Rogers, “Bölge talan edildi. Tüm bu talandan sonra imar planını uygulamaya koymak dostlar alışverişte görsün mantığıyla hareket etmekten başka bir şey değildir” diye konuştu.
-“Balalan’da imar planını uygulamaya koymadan gökdelen izni verildi”
Sürdürülebilirlikten uzak, çevreye uyumlu olmayan yapılaşmayı eleştiren Rogers, bir örneğin Mehmetçik’te yaşandığına dikkat çekti ve şöyle devam etti:
“Mehmetçik İmar Planı onaylandıktan altı ay sonra yürürlüğe girdi. Bu altı ay içinde Balalan’da en bakir kıyılarımızda koskocaman yüksek katlı bir bina için izin verildi. Bölgede bunun gibi birkaç örnek daha var. Sorduğunuzda ‘Mevzuata göre uygundu’ yanıtı alıyorsunuz. Yayınlanma aşamasına gelmiş imar planında iki katlı evlerin uygun görüldüğü bir bölgeye, mevzuata uygun diye gökdelen dikmek için izin vermek kabul edilemez. Şehir Planlama’nın imar planı çalışmasından bahsedip uygun değildir diyebilmesi lâzımdı, çünkü yetki alanındadır.”
-“Lefke İmar Planı neden yürürlüğe koyulmuyor?”
Lefke İmar Planı’nın bir yıl önce onaylanmış olmasına rağmen hâlâ Resmî Gazete’de yayımlanmadığını ve yürürlüğe girmediğini söyleyen Rogers, hükümetin bu süreçte Gaziveren’de plansız yapılaşmanın önünü açtığını savundu.
Rogers sözlerine şöyle devam etti:
“İstedikleri izinleri verdikten sonra imar planını göstermelik olarak uygulamaya koyacaklar. Bu artık hükümet için bir rutin haline geldi. Ülkedeki inşaat patlaması elbette bir taleple ilgilidir. Bu talep de yerli halkın talebi değildir. Kıbrıslı Türkler bu ekonomik şartlarda, bu emlâk fiyatlarıyla konut sahibi zaten olamaz. Aileden arsa, ev vs. kalmadan bir şeyleri satmadan maaşla bir mülk yapılması imkânsız bir hal aldı. Hükümet sosyal konut projelerini üç yıldır anlatıyor, bir adım atmadı. Planlı yapılaşmaya, gelişmeye karşı değilim, ancak yapılan inşaatların sürdürülebilir olması önemlidir. Çevreyle, doğayla uyumlu olması, altyapısının olması önemli. Bugün İskele’de bir inşaat yapacağınızda kazdığınız çukurdan kanalizasyon suları fışkırıyor çünkü altyapı yoktur. Bu böyle devam ederse, yabancı yatırımcı için de cazibesini yitirecektir.
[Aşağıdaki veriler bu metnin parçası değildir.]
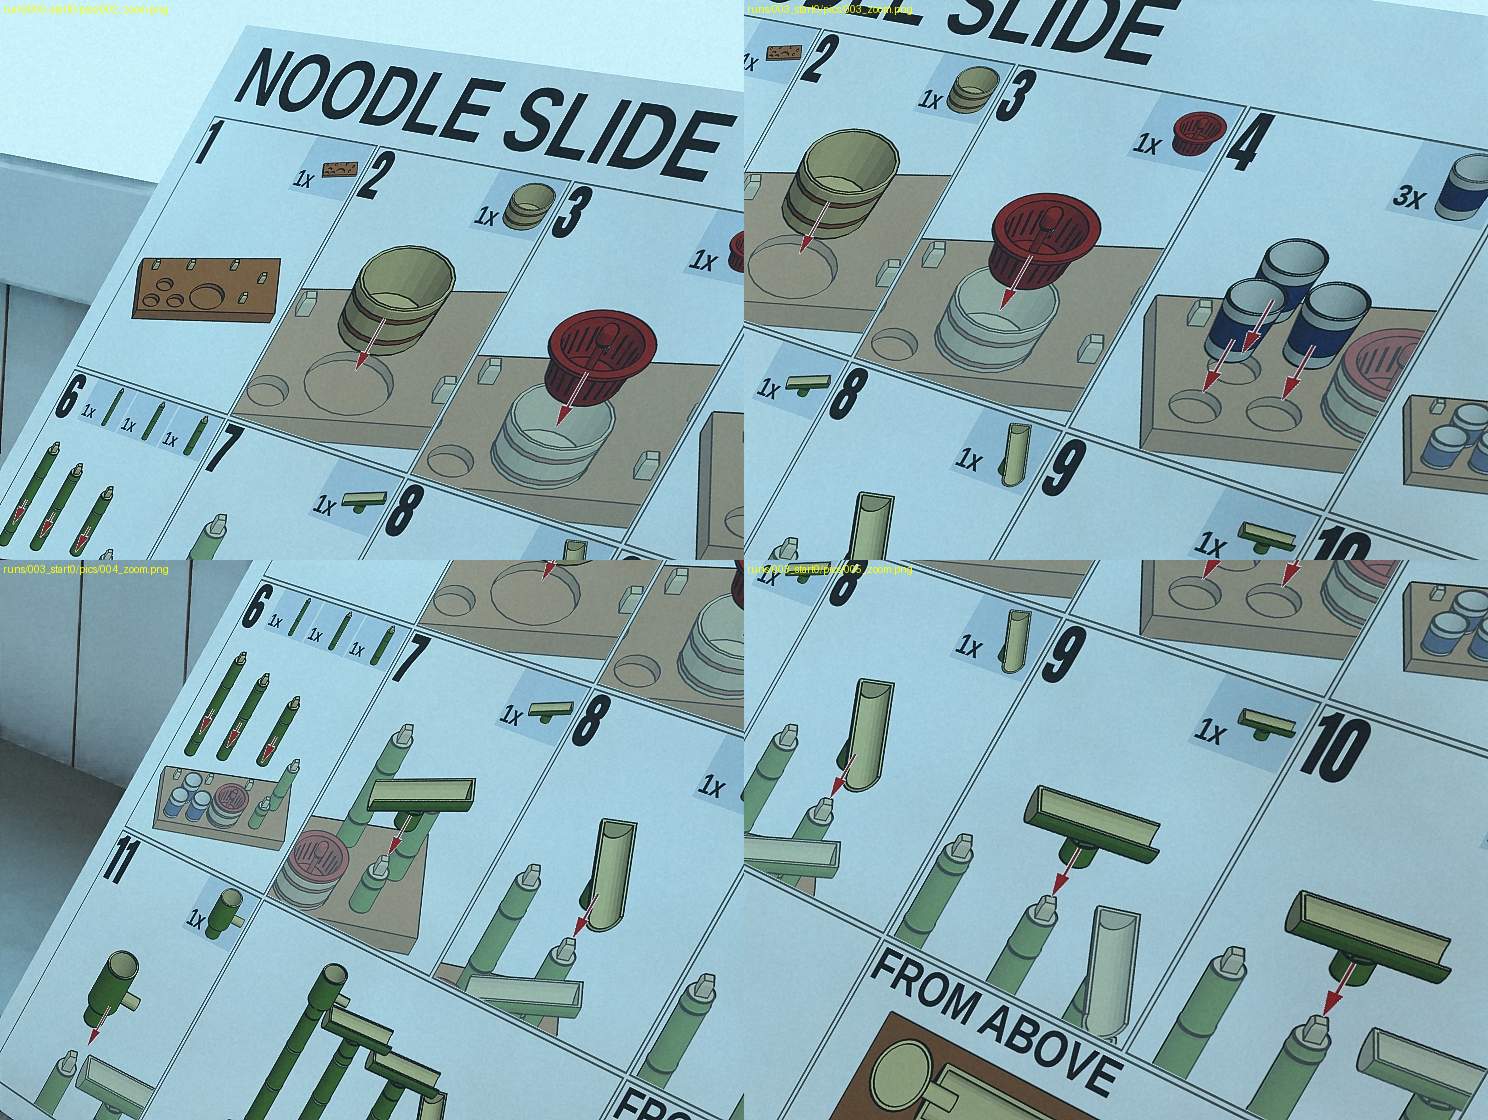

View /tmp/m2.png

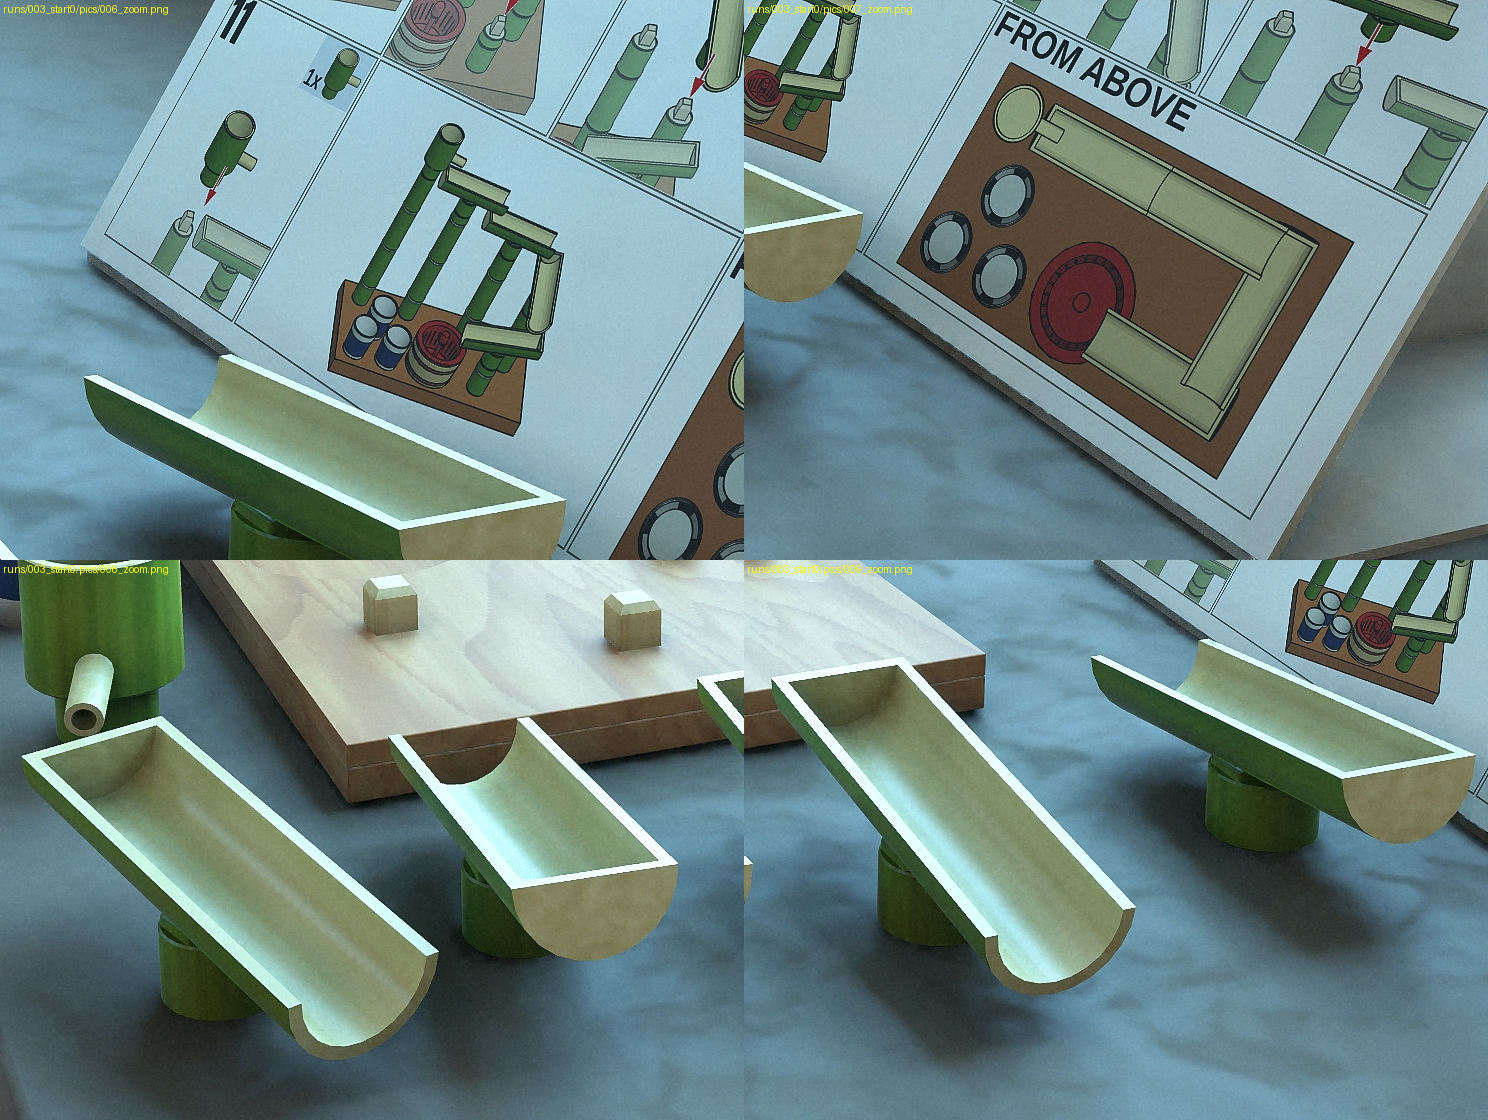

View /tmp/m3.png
Parklar, yürüyüş yolları, yeşil alanları olan bir yapılaşmanın ancak sürdürülebilir olacağını görmek gerekiyor. Yağmalama zihniyetiyle yapılan inşaatların orta vadede getirisi değil götürüsü olacaktır. Yatırımlara karşı değilim. Usulüne, doğaya uygun yapılan yatırımlar olsun, devlet buralardan vergisini düzgün alsın ve sosyal devlet mantığıyla da bu vergilerle yol, okul, hastane yapsın, bu büyüme halka hizmet olarak geri dönsün. Belli kişilerin zengin olduğu, halkın yeterli eğitim ve sağlık hizmeti alamadığı, toplu taşımanın olmadığı, altyapısız ışıksız yollarda sefil olduğu bir düzen olmamalıdır. Yapılaşma ve büyüme baştan planlı olmalı ve gelişme adım adım hayata geçirilmelidir.”